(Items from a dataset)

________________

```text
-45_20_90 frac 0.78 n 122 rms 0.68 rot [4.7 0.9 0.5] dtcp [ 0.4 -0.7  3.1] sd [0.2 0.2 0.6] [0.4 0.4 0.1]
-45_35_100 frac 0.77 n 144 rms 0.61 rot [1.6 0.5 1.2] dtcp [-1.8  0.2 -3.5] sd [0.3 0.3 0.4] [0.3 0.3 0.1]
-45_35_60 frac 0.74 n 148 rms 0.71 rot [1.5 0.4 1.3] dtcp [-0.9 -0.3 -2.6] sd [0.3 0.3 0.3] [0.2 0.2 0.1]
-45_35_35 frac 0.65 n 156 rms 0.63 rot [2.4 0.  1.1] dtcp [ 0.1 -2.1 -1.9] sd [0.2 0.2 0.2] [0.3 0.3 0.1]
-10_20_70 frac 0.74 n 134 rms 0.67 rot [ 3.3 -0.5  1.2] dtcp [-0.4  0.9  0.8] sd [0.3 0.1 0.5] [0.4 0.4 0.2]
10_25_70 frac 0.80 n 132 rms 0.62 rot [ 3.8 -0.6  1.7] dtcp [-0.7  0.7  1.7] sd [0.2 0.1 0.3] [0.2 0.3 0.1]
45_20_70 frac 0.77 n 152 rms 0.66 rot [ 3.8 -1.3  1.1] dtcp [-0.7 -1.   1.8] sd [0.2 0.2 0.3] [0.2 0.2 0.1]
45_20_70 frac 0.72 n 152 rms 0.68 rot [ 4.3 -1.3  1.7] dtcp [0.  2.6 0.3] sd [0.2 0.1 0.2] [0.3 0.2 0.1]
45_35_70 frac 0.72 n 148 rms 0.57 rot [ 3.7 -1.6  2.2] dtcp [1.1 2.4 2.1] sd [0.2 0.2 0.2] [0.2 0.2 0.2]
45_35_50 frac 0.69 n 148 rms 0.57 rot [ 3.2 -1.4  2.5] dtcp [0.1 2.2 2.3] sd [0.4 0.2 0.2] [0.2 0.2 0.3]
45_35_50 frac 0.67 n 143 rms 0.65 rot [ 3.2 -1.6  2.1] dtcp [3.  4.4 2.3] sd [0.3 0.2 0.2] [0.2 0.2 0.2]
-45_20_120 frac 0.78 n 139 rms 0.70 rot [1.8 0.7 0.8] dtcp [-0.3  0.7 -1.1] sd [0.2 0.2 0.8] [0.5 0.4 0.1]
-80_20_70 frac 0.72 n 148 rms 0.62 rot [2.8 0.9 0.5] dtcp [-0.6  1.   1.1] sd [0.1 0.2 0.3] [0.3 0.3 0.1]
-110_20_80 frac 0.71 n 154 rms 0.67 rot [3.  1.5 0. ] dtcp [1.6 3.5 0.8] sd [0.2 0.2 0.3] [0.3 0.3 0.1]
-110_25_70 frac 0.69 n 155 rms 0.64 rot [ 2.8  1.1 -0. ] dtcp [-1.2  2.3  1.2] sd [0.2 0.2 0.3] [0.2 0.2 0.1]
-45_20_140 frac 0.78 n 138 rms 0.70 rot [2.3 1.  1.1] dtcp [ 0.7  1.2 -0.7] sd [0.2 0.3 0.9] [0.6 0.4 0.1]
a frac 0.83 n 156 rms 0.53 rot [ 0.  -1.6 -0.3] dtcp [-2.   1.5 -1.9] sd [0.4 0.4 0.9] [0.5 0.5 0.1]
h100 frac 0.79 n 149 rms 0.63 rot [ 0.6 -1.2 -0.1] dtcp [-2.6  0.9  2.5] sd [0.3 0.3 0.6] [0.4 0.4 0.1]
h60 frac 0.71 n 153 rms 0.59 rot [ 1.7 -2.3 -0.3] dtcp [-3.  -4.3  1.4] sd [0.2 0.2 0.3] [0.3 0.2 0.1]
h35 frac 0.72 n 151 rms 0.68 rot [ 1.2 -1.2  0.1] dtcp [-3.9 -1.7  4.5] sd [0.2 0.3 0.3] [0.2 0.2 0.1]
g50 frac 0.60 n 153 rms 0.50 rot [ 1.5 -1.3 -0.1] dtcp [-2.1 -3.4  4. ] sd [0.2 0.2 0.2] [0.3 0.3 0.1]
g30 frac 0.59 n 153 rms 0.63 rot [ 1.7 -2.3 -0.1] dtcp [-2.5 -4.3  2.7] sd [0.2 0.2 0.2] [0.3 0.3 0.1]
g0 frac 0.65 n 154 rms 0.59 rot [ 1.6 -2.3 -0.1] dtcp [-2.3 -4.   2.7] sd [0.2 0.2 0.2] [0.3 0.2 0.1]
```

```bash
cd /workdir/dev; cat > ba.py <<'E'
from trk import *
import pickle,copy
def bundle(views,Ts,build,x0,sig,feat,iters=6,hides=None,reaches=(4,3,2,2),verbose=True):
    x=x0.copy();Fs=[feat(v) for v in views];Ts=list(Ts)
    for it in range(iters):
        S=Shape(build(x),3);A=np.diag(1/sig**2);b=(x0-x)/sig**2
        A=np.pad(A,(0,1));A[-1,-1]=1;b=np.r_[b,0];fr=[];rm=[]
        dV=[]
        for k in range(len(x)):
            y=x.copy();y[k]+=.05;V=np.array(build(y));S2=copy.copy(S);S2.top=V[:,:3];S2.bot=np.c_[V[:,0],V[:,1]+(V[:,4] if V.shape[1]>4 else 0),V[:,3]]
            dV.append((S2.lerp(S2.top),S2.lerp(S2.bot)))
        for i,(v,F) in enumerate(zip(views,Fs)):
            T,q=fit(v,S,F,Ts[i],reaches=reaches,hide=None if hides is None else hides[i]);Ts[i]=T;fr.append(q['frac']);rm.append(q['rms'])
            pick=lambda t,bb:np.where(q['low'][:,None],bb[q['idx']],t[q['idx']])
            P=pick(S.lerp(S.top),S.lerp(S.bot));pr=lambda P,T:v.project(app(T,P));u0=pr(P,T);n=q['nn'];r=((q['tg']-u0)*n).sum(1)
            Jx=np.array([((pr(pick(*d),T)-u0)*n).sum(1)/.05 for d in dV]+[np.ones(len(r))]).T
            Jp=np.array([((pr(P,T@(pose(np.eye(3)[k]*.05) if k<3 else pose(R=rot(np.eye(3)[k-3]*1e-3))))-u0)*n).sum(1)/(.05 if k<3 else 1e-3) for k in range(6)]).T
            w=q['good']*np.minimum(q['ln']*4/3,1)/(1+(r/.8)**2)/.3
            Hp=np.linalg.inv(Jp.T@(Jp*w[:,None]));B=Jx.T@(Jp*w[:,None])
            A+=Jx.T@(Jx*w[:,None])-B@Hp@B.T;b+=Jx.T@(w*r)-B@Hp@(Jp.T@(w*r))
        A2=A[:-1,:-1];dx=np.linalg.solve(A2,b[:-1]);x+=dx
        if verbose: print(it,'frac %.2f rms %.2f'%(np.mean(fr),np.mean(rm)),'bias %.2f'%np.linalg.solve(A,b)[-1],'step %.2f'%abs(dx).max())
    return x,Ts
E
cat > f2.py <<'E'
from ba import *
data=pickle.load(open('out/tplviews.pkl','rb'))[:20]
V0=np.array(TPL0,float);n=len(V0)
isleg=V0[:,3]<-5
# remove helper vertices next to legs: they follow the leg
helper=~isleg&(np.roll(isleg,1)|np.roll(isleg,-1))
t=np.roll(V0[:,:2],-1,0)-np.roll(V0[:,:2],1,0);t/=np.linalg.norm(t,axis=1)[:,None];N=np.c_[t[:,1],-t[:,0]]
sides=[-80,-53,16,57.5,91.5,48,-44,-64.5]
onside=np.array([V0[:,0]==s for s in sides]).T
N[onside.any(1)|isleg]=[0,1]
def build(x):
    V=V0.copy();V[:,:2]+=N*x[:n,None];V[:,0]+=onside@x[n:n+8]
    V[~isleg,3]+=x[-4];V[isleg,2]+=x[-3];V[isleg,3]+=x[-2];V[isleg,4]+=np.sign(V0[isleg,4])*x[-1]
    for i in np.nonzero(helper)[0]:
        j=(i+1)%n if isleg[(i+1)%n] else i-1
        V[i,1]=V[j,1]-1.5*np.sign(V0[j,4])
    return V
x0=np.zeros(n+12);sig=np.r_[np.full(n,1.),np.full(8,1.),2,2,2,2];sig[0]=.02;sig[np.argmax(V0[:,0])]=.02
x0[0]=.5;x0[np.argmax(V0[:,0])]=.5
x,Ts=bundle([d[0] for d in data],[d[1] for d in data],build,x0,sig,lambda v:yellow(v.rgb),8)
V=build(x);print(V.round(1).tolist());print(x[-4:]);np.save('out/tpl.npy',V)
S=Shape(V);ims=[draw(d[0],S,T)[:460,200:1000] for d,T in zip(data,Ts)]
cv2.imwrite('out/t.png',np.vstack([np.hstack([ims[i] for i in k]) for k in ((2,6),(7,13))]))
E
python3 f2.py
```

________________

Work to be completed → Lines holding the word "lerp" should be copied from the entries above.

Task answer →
            dV.append((S2.lerp(S2.top),S2.lerp(S2.bot)))
            P=pick(S.lerp(S.top),S.lerp(S.bot));pr=lambda P,T:v.project(app(T,P));u0=pr(P,T);n=q['nn'];r=((q['tg']-u0)*n).sum(1)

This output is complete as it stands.